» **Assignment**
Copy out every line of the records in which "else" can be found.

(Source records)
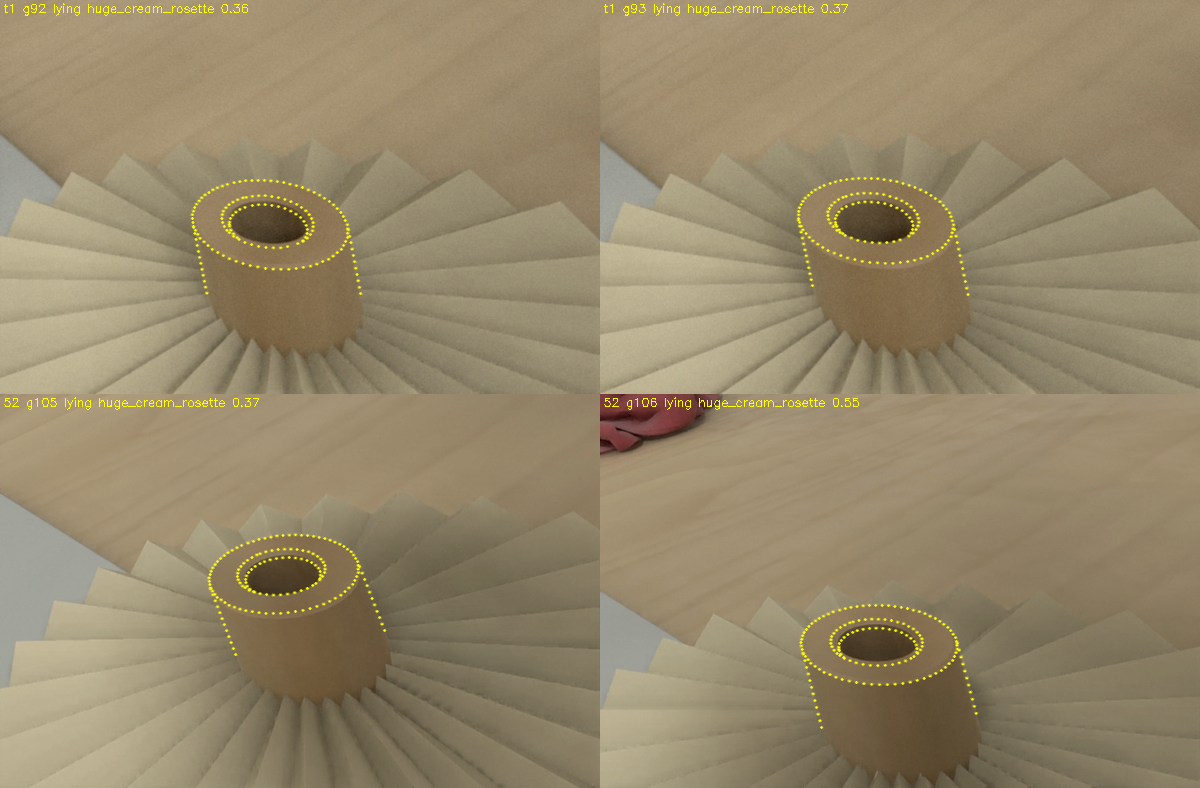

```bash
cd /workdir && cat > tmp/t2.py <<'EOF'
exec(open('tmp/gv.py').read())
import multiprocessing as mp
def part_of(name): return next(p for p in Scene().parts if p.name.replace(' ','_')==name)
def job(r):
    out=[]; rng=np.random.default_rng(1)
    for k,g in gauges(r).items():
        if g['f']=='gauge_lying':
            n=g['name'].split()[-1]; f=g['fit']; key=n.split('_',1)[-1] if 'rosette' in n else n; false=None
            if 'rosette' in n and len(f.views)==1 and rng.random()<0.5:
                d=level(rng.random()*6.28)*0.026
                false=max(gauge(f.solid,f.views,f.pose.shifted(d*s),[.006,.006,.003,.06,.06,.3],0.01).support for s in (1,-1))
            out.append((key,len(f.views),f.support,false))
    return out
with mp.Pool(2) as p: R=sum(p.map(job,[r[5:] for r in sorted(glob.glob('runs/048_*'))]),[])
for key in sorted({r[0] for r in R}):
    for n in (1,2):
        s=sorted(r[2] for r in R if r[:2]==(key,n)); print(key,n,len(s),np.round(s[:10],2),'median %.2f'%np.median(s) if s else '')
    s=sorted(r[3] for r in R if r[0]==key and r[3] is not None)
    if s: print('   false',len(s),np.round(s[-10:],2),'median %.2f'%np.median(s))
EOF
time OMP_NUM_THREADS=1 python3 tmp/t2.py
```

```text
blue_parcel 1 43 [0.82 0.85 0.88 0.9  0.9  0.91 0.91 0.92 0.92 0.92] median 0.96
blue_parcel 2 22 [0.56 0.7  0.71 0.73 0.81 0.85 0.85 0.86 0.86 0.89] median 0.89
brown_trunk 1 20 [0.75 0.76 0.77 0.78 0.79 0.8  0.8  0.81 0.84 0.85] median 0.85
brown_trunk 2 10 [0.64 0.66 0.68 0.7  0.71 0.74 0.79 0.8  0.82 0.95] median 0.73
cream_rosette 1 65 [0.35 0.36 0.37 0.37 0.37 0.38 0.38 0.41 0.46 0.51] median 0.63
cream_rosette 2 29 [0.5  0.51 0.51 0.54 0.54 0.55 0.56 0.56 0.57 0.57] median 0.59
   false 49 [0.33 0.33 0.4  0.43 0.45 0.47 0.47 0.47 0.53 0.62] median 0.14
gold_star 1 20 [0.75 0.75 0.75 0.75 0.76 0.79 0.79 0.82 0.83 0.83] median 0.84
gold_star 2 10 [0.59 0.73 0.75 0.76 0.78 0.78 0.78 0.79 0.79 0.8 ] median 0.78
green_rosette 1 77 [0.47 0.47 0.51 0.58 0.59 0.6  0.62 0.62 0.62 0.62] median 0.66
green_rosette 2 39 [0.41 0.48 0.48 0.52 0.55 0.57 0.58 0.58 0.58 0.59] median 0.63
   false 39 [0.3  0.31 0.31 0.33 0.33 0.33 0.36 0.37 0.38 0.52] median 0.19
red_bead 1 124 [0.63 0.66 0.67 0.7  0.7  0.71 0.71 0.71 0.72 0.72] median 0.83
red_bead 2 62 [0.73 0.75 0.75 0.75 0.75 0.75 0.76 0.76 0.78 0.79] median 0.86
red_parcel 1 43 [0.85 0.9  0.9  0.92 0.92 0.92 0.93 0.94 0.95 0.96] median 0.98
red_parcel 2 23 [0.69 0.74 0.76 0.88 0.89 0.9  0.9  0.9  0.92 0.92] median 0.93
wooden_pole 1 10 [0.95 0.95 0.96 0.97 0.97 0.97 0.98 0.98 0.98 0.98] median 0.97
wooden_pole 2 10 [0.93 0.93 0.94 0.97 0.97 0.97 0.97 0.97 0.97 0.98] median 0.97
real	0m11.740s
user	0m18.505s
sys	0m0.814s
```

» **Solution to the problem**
            n=g['name'].split()[-1]; f=g['fit']; key=n.split('_',1)[-1] if 'rosette' in n else n; false=None
        s=sorted(r[2] for r in R if r[:2]==(key,n)); print(key,n,len(s),np.round(s[:10],2),'median %.2f'%np.median(s) if s else '')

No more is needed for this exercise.